On the data front, ESSA requires state and local education agencies to publish annual “report cards” on measures of school quality; climate; and safety, including information on in-school suspensions, out-of-school suspensions, expulsions, school-related arrests, referrals to law enforcement, chronic absenteeism, and incidents of violence (including bullying and harassment). Initially, in January 2017, the US Education Department advised state and local education agencies collect ESSA data in a way that is consistent with the CRDC. (This "non-regulatory guidance" was subsequently rescinded by the Trump Administration.) These “report cards” for 2017-2018 school year must be released to the public by Dec 31, 2018. Note that ESSA report cards are to come out every year, while the federal CRDC is collected and released every other year.

The Task Ahead

We must actively ensure these requirements are met. Our job is to make sure that that this data is collected, released to the public, and done in a way that is timely and accurate.
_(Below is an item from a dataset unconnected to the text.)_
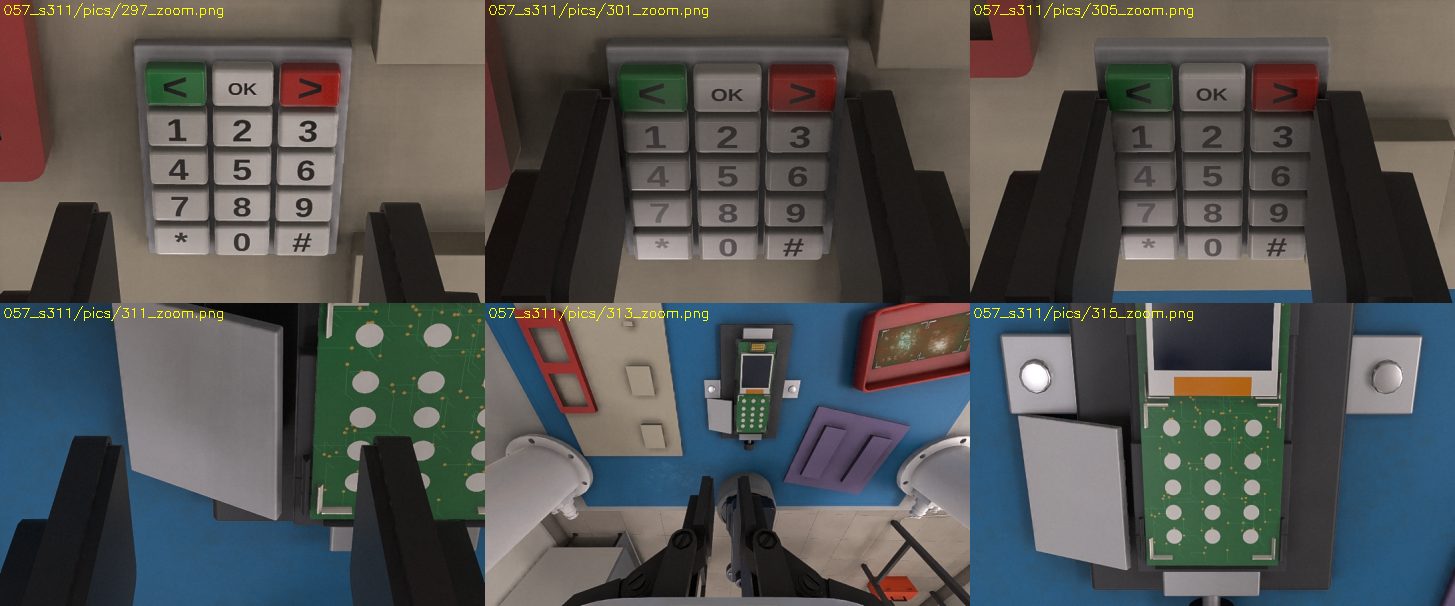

Here are some things we can do:

  • Get involved with the development of state ESSA plans. Make sure they address discipline and school climate issues.

  • Make sure that local and state agencies include information about discipline rates and disparities in their annual report cards.

  • Publicize these findings within school communities. Advocate that an action plan be developed to address problem areas.

  • Support legislation and local and state agency policy-making that requires data monitoring and corrective action.

  • Challenge bad data. I have discovered many instances in which data understates arrests and exclusionary discipline. Demand that it be corrected.

We must build a strong civil rights presence at local and state levels. We have tools to work with. Let’s use them.


Update - January 28, 2021

Full compliance with the ESSA requirement that education agencies report discipline data on annual report cards has been a problem in most states. While agencies have posted report cards, those reports cards do not include discipline and arrest data for the reported school year. Many school and state agencies post older discipline data. For example, the Pennsylvania Department of Education's ESSA report cards for public schools in the state for 2018, 2019 and 2020 report discipline data drawn from the 2015 CRDC, although more up-to-date data is available.


A growing number of states have adopted laws that require education agencies to collect and report discipline data. They include Arkansas, Colorado, Delaware, Hawaii, Kentucky, Louisiana, Massachusetts, Rhode Island, and the city of New York. Full details can be found here.



Harold Jordan is Nationwide Education Equity Coordinator at the American Civil Liberties Union of Pennsylvania and the author of Beyond Zero Tolerance: Discipline and Policing in Pennsylvania Public Schools.